Question

Sand pouring from a chute forms a conical pile whose height is always equal to the diameter. If the height increases at a constant rate of 5 ft/min, at what rate is sand pouring from the chute when the pile is 10 ft high?

Answer 1

Answer:

$125\pi \frac{\text{ft}^3}{\text{min}}$.

Step-by-step explanation:

Let x represent height of the cone.

We have been given that Sand pouring from a chute forms a conical pile whose height is always equal to the diameter.

We know that radius is half the diameter, so radius of cone would be $\frac{x}{2}$.

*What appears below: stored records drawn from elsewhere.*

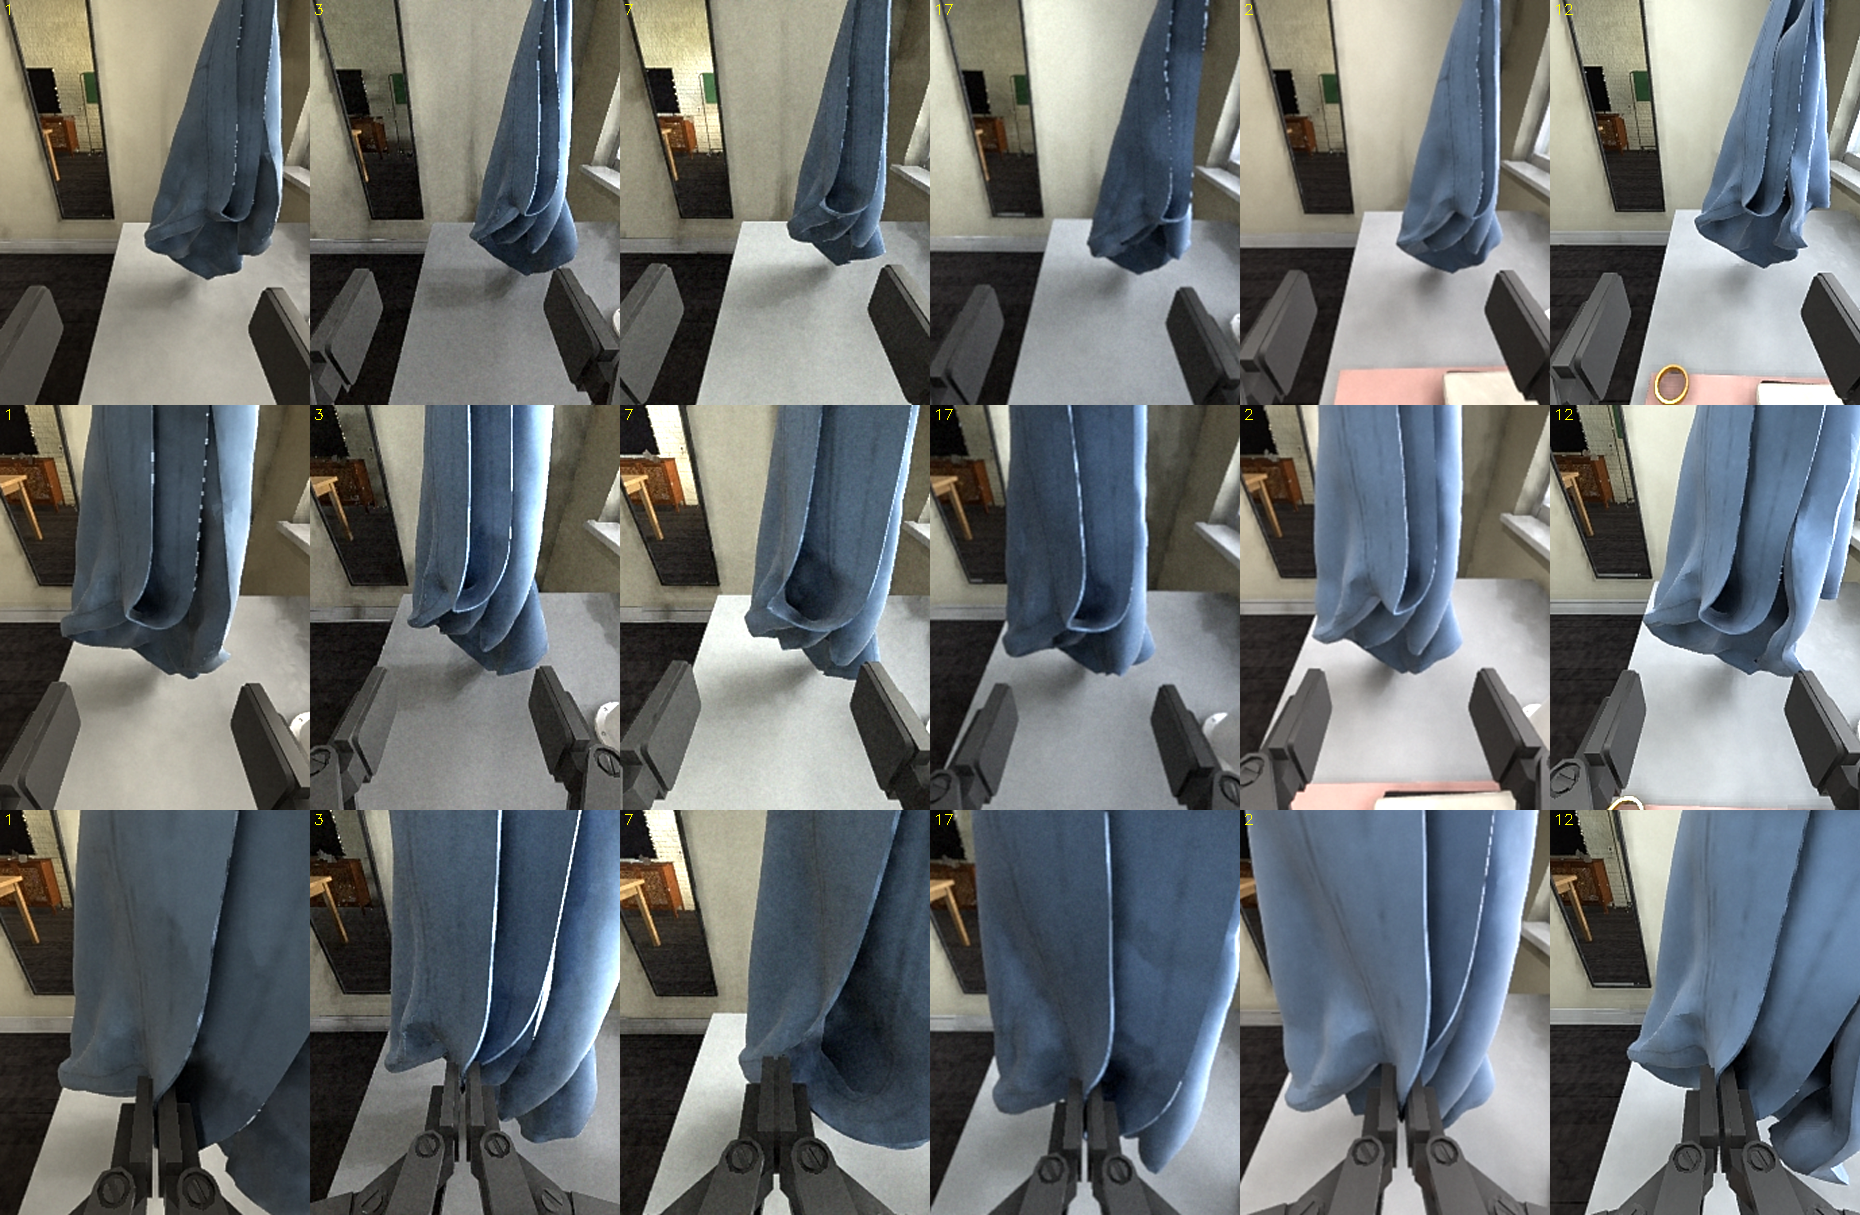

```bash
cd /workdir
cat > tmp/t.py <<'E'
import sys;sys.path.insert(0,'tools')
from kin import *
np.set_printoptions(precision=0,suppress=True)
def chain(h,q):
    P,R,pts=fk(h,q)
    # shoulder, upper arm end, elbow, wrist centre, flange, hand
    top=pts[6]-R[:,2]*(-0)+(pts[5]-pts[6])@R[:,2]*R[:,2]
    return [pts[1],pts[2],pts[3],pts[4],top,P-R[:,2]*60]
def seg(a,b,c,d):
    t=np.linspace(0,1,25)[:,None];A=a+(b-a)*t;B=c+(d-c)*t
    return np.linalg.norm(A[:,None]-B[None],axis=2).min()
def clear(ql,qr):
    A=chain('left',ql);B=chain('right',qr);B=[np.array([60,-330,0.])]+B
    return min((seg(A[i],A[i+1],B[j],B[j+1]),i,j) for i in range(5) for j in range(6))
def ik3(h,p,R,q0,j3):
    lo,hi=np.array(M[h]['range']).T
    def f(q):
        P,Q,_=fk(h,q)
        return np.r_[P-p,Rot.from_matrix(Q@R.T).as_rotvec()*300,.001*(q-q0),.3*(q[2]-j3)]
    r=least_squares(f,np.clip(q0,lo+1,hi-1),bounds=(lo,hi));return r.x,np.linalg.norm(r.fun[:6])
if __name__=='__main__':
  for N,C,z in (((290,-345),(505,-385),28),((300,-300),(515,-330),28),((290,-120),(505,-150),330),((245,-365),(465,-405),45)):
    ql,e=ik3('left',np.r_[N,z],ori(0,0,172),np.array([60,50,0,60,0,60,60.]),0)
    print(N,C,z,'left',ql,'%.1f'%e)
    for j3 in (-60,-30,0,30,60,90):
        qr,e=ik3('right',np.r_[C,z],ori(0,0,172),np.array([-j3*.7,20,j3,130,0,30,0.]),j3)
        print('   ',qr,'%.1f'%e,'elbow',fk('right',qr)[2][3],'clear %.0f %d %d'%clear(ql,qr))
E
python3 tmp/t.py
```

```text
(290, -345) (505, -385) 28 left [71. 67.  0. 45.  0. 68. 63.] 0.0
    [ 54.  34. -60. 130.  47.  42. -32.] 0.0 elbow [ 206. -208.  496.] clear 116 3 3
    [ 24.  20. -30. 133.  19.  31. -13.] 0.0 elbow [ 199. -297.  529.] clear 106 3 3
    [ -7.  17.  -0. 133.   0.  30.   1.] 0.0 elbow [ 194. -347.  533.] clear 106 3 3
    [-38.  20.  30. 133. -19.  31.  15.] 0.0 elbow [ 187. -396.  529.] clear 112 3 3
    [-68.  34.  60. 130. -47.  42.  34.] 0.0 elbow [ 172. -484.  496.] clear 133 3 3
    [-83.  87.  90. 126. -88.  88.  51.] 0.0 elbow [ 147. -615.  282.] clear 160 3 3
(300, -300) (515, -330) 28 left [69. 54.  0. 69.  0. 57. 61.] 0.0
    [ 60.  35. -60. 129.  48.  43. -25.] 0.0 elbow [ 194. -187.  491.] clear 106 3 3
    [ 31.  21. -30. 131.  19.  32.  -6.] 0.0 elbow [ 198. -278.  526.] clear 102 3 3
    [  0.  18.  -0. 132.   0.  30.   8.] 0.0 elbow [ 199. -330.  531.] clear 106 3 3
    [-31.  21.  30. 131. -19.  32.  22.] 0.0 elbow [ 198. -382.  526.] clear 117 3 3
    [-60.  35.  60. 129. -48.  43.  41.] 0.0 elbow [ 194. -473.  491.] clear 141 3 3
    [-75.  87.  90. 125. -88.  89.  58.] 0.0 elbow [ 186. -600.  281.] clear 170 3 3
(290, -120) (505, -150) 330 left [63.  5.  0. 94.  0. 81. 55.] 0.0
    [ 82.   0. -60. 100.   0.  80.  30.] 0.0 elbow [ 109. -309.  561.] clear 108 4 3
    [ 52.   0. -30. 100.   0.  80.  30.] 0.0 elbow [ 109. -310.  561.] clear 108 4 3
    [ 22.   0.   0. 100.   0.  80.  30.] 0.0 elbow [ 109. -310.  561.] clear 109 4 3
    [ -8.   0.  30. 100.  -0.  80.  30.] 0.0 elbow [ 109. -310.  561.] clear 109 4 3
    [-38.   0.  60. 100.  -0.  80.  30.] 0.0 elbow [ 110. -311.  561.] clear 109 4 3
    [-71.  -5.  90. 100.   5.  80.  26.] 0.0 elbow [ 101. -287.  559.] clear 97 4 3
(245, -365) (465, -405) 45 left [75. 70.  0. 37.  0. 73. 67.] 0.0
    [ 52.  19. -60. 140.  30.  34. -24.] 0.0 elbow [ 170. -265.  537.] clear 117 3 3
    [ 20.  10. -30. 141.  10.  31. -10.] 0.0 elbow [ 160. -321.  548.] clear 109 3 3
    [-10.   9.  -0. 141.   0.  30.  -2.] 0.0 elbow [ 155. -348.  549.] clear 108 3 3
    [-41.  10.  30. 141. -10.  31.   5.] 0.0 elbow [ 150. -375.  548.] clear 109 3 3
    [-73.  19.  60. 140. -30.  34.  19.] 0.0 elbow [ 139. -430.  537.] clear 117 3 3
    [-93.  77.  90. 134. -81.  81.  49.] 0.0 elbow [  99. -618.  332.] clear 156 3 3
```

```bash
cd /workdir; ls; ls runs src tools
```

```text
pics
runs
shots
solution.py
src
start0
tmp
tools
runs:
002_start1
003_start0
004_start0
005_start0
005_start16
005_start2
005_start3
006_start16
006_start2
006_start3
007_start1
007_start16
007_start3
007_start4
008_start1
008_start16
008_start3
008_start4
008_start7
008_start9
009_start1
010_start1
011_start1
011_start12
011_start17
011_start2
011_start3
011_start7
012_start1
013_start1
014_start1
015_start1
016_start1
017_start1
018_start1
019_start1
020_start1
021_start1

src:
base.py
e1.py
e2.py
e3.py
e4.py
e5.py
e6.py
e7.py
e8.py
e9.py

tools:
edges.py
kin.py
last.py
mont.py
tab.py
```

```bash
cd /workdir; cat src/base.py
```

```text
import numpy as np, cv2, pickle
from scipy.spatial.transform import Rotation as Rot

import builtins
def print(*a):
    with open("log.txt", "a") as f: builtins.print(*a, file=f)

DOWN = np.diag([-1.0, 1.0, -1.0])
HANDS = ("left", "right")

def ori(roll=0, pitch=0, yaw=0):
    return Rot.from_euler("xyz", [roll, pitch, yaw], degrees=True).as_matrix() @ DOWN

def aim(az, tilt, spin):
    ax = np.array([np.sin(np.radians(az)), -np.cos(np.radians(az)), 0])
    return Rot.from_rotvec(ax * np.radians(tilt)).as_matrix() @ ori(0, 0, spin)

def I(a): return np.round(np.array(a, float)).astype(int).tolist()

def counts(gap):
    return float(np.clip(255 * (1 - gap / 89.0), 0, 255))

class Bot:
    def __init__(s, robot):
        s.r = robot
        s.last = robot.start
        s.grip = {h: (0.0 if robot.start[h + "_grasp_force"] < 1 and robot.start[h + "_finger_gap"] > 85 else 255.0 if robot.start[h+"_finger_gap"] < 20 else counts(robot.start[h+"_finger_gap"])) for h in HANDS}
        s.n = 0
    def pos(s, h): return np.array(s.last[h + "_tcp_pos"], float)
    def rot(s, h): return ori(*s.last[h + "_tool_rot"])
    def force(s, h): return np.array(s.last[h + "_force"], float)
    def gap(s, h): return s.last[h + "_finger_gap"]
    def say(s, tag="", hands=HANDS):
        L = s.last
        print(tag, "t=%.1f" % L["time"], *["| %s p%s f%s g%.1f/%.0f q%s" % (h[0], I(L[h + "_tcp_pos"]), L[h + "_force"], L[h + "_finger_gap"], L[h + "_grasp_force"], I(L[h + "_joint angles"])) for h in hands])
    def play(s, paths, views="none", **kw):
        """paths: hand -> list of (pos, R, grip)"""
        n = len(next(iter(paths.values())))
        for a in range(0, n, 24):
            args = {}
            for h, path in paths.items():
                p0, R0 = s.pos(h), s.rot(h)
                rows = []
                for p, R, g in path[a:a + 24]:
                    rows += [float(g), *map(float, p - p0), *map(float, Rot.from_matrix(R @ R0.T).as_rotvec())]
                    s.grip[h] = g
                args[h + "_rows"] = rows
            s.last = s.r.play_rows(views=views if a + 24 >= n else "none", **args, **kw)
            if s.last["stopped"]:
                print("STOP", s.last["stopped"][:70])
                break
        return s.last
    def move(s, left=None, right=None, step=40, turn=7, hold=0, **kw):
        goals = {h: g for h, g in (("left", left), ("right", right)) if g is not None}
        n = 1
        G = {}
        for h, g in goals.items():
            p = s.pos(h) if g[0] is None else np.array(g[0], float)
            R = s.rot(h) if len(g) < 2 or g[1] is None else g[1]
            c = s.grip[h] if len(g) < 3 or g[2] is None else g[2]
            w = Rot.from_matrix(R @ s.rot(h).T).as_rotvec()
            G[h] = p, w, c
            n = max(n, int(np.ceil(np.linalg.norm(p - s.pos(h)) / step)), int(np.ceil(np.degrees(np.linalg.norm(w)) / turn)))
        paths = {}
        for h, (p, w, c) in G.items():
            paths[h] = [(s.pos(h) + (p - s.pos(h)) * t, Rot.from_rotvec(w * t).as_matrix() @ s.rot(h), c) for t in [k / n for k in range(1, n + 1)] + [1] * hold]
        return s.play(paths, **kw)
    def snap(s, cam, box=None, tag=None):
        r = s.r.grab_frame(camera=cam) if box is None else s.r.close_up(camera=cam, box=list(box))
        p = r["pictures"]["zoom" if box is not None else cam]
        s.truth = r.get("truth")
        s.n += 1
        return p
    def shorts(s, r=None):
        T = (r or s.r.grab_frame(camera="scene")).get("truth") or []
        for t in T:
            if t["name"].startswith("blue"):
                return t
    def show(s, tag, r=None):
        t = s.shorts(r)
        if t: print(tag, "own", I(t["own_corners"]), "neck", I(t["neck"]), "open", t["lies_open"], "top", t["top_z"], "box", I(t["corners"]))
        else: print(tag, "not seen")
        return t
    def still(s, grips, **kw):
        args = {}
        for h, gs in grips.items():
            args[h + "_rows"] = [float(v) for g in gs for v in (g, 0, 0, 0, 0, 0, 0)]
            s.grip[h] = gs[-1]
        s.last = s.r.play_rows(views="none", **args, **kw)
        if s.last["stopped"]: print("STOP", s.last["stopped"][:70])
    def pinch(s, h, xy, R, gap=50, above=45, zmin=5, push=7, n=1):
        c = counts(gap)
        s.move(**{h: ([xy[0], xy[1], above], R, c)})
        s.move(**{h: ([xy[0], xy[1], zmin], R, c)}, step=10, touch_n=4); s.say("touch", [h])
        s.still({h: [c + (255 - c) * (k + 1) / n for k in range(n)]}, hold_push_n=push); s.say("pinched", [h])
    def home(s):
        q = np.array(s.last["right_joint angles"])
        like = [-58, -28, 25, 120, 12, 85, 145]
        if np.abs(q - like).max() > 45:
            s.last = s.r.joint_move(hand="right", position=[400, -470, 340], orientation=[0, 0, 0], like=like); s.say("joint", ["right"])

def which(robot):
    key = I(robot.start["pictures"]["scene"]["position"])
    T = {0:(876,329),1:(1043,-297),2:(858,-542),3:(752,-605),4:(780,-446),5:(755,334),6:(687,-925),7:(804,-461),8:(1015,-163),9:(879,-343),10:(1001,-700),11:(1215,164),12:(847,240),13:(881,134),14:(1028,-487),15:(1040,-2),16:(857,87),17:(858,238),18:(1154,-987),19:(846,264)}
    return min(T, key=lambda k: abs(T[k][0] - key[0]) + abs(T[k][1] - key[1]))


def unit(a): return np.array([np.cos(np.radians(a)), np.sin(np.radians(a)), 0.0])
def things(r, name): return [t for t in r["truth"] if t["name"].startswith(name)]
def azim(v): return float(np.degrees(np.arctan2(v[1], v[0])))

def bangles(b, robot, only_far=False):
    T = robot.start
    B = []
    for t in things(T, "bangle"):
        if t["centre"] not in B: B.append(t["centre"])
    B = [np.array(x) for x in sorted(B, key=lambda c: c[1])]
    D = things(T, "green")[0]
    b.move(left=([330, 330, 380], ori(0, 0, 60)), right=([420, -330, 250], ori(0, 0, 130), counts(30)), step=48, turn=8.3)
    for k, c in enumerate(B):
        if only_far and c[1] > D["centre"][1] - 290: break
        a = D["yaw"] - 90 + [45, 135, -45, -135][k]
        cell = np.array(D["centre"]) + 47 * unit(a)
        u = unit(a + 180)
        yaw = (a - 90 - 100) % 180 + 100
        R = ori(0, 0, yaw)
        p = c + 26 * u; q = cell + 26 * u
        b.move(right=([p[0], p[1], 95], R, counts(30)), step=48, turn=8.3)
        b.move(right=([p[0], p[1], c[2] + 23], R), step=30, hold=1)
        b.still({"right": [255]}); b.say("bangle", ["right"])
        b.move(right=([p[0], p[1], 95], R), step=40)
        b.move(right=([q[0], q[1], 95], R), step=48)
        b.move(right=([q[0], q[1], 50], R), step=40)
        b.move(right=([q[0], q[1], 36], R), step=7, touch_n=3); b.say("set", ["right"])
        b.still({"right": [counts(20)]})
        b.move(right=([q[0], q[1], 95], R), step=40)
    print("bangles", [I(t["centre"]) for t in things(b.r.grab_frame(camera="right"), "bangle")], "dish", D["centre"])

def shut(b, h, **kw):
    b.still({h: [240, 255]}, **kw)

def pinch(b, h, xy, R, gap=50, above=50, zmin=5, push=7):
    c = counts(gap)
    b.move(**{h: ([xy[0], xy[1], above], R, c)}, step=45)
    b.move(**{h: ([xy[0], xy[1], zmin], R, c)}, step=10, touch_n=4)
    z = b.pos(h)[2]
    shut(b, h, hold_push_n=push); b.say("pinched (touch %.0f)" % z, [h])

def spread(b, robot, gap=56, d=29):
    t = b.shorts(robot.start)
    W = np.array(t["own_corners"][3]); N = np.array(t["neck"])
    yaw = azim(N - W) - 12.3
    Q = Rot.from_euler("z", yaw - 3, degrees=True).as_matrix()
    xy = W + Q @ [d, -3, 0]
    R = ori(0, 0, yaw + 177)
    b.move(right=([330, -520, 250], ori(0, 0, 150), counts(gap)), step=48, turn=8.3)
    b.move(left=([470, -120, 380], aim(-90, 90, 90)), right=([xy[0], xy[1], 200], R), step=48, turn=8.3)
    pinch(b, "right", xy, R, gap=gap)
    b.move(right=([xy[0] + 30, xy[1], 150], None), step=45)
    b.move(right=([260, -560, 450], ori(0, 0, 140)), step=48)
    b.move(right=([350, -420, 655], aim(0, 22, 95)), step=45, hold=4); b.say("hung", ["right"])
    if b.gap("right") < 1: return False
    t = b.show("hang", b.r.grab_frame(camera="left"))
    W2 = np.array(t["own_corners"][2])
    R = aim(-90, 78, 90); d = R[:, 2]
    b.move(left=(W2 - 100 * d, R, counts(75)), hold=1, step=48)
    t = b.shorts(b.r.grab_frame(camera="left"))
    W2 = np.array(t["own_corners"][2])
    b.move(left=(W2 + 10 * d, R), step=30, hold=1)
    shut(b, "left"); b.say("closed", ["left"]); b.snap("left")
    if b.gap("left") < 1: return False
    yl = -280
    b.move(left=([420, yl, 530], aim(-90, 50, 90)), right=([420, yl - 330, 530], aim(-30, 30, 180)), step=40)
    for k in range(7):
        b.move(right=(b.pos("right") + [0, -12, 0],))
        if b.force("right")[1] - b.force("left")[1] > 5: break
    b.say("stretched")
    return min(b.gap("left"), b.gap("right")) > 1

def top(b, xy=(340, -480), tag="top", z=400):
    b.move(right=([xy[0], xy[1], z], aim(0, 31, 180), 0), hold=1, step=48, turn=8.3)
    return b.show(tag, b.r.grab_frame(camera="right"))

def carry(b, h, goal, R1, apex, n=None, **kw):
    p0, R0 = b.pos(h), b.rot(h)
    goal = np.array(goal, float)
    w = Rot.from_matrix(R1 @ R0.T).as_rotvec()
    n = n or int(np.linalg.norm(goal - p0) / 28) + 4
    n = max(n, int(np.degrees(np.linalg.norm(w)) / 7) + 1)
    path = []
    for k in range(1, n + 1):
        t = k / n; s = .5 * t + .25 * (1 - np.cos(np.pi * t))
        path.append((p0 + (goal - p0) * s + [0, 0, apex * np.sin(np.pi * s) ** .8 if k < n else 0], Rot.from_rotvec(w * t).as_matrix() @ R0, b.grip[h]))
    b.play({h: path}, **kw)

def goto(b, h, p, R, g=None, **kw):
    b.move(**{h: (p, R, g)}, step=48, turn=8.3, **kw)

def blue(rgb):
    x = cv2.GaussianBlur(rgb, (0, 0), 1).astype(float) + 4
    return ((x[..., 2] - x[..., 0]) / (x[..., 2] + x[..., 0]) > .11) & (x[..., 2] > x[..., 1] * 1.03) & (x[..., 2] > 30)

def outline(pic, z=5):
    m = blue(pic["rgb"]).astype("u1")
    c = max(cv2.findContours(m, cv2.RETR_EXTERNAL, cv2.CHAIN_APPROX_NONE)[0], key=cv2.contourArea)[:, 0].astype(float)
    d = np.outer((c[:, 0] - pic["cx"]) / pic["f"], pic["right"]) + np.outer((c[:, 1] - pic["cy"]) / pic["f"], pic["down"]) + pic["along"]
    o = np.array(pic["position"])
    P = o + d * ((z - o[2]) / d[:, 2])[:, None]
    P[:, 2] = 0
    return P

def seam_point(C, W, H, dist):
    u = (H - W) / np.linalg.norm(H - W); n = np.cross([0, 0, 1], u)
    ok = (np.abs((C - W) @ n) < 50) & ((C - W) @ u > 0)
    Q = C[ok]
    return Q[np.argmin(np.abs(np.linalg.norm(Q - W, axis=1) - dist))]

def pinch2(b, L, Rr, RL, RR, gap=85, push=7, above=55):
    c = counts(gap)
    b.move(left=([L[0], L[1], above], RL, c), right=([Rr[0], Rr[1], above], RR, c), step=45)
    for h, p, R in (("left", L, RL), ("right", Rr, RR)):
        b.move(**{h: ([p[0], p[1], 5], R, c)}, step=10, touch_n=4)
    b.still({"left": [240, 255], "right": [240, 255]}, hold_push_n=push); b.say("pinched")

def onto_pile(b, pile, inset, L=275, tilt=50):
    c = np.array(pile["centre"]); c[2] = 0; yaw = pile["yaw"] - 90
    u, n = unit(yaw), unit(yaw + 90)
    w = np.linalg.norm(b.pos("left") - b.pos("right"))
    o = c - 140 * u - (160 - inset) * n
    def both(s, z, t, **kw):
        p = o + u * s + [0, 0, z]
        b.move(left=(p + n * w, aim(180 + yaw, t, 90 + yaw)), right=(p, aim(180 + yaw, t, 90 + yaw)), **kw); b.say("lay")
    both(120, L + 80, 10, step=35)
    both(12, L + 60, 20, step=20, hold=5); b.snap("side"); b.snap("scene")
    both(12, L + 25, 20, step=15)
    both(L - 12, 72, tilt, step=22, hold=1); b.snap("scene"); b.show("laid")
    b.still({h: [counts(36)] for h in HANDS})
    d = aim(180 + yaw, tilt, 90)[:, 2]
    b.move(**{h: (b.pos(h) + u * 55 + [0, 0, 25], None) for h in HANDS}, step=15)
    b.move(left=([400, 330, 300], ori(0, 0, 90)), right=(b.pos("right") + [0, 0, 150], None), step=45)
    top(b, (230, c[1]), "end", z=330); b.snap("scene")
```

We will use volume of cone formula to solve our given problem.

$V=\frac{1}{3}\pi r^2h$

Upon substituting the value of height and radius in terms of x, we will get:

$V=\frac{1}{3}\pi (\frac{x}{2})^2(x)$

$V=\frac{1}{3}\pi\frac{x^2}{4}(x)$

$V=\frac{1}{12}\pi x^3$

Now, we will take the derivative of volume with respect to time as:

$\frac{dV}{dt}=\frac{1}{12}\pi\cdot 3x^2\cdot \frac{dx}{dt}$

$\frac{dV}{dt}=\frac{1}{4}\pi\cdot x^2\cdot \frac{dx}{dt}$

Upon substituting $x=10$ and $\frac{dx}{dt}=5$, we will get:

$\frac{dV}{dt}=\frac{1}{4}\pi\cdot (10)^2\cdot 5$

$\frac{dV}{dt}=\frac{1}{4}\pi\cdot 100\cdot 5$

$\frac{dV}{dt}=\pi\cdot 25\cdot 5$

$\frac{dV}{dt}=125\pi$

Therefore, the sand is pouring from the chute at a rate of $125\pi \frac{\text{ft}^3}{\text{min}}$.